Low-Level Radiation May be Mutagenic
The Night Watchman writes: "According to article on BBC news, scientists have determined that low doses of radiation can indeed cause alterations in human DNA that are then passed down to future generations. Apparently there was an 'unexpectedly high increase' in genetic mutuations in children born in the area after the Chernobyl disaster." This may shake up the scientific community, which has relied on studies of Hiroshima survivors to evaluate the long-term consequences of radiation exposure.
From what I know, much of the knowledge about how radiation effects humans comes from studies of the atomic bombs dropped on Japan during WWII. From these very high levels of radiation exposure, studies found that there was basically a linear relationship between the amount of radiation you received and the chance that you would get cancer. From this comes the "linear, no threashold" model of radiation exposure and the thought that all radiation, no matter how little, runs the risk of causing health problems. Most government regulations of radiation exposure is based on this linear, no threshold model.
There are other people who feel that the linear, no threshold model is seriously flawed when dealing with low levels of radiation. They point out that radiation is a natural part of world, and the amount of radiation you are exposed to varries widely depending on where you are. For example, people living in Denver get much more radiation than those living in San Francisco because of their higher elevation. Also, when life first started to evolve on earth, the background radiation levels were much higher than today.
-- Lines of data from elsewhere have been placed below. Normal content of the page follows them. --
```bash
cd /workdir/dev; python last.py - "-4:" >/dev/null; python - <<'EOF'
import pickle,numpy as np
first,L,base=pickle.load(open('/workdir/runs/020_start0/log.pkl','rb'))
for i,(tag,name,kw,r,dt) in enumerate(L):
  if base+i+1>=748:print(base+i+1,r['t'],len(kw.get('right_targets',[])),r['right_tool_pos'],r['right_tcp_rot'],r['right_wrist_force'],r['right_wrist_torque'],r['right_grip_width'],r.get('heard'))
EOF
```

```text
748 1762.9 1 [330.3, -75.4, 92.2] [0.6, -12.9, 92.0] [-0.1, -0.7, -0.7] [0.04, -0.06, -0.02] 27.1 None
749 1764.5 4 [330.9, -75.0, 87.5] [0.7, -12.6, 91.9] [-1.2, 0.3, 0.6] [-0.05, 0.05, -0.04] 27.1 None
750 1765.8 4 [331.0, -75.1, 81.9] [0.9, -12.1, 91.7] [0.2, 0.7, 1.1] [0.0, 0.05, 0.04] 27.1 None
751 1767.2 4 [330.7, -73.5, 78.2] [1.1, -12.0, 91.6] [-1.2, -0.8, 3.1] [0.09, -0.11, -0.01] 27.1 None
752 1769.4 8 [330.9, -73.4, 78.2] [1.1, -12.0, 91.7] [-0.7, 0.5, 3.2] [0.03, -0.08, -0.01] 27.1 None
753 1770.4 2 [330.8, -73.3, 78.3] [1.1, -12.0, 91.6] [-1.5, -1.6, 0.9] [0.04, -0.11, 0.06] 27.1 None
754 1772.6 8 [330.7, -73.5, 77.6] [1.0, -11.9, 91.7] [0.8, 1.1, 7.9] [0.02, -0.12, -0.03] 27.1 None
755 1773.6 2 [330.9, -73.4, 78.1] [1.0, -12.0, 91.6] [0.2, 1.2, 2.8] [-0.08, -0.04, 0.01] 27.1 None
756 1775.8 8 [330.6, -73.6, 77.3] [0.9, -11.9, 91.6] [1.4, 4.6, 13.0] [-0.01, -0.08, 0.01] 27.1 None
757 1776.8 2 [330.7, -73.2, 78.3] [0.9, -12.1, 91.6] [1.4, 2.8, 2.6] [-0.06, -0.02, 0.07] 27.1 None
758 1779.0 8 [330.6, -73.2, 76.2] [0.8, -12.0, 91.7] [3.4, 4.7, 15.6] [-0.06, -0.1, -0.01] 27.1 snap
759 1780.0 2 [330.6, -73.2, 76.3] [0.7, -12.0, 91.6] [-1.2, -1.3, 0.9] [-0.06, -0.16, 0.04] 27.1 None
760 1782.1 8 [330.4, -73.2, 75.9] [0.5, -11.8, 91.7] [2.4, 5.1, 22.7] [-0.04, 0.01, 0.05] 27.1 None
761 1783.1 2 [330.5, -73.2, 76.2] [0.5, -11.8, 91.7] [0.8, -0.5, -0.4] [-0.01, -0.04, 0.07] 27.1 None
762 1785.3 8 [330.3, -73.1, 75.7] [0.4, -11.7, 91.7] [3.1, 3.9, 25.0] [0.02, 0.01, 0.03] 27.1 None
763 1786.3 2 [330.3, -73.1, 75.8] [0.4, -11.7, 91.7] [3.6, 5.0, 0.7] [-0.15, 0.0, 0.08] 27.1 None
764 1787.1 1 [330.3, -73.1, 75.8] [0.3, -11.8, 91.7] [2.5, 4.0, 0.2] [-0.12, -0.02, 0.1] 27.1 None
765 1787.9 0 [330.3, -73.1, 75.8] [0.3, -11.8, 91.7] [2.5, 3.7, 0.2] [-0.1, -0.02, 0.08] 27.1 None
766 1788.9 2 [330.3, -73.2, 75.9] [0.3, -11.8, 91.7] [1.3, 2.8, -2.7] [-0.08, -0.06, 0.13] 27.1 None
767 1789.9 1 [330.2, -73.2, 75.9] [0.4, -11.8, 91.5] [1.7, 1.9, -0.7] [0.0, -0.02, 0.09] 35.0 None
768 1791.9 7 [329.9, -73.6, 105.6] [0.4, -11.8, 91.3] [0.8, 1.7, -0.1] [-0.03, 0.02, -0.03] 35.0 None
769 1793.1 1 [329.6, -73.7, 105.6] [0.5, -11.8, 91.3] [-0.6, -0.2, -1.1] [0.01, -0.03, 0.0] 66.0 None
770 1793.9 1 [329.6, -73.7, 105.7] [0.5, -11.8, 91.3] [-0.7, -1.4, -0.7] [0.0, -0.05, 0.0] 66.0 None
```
The basic claim is that the body can usually deal with low levels of radiation, and it is only when you pass a threashold and overload it, that you start seeing a linear increase in health problems.
Trying to determine if there is a threshold and how low levels of radiation really effect people is a hot area of study. Unfortunately, you can't ethically expose people to levels of radiation that might cause problems, so studies of Chernobyl survivers are of particular interest.
There is actually another group of people who think that low levels of radiation is good for you. These people believe in something called "radiation hormesis". These people are generally considered idiots and quacks by most other people who study radiation.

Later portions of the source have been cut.